さういへば、彼等が結婚したのは昭和十年の秋で、その翌年の春、急に文部省からフランス留学の沙汰が出て、彼は身重になつた妻を残して日本を離れた。二年の予定であつたが、妻の実家に相談して、あと二年滞在の費用を出してもらひ、やつと研究をまとめることができた。その時、妻から、子供を両親が預るといふから、自分も出かけて行きたいと言つて寄越したのを、彼は賛成できない一理由があつて、思ひ止まらせたのである。その理由といふのは、ほかでもない。彼は年上のあるフランス女と同棲してゐたのである。この秘密は、むろん妻には知れるはずはないのだが、二つ返事で彼女を呼び寄せなかつたことは、いまだに、妻を釈然とさせてゐないこともまた事実であつた。

娘のルナ子がひとりでおしやべりをはじめたので、内海達郎は、自然に話題を変へることができた。今年十五になるこの娘は、母に似て眼が大きく、色が白く、神経質であつた。

「すこし、黙つてらつしやい」

と、母にたしなめられて、舌を出し、父親の方へいたずらつ子のやうに首をちぢめてみせた。

「かういふ連中が五十人ゐる教室は、ちよつと想像がつかんね」

「ルナ子は特別ですよ。不思議だわ。だれに似たのかしら?」

なるほど、母親は、どちらかといへば口数の多い方ではなかつた。少女時代は、すましやさんといはれたくらゐで、彼との婚約の期間も、やつと一と月かそこいらだつたのに、第一の苦労は、彼女に口をきかせることだつた。

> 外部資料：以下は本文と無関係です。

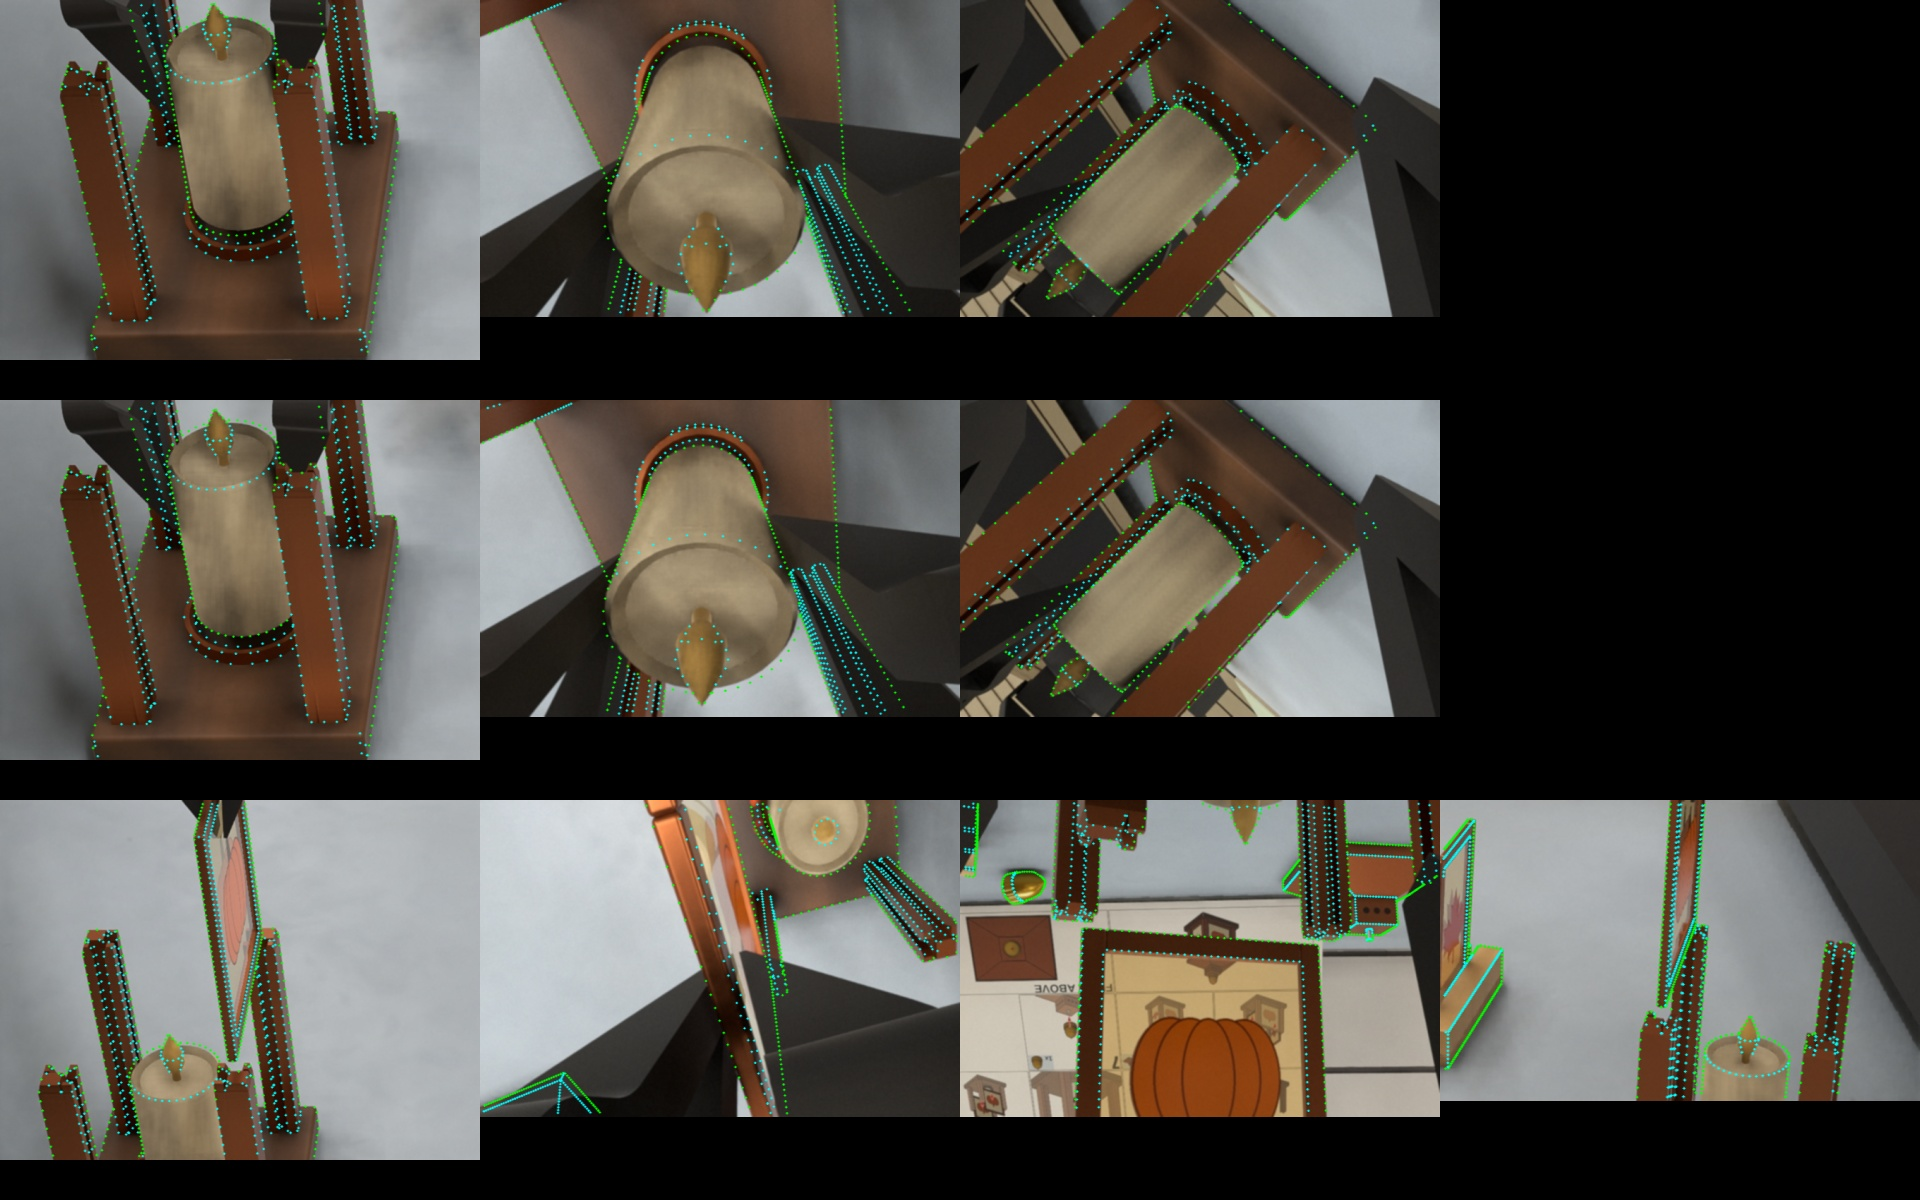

しかし、言葉数の少いわりに、彼女の眼は実によくものを言つた。どんな問ひにも、キッパリ答へるその瞳の表情は、天下無類のやうに思はれた。三十六の今日まで、一種つややかな風姿を保つてゐるのは、まつたくそのためである。内海達郎は、新婚の幾月かを夢中で過したといふものの、四年の別居生活を隔てて、いはば、新しい妻を発見したのである。十年の歳月は、普通のコースを踏まず、日に日に妻への思慕をつのらせるといふ不思議な朝夕であつた。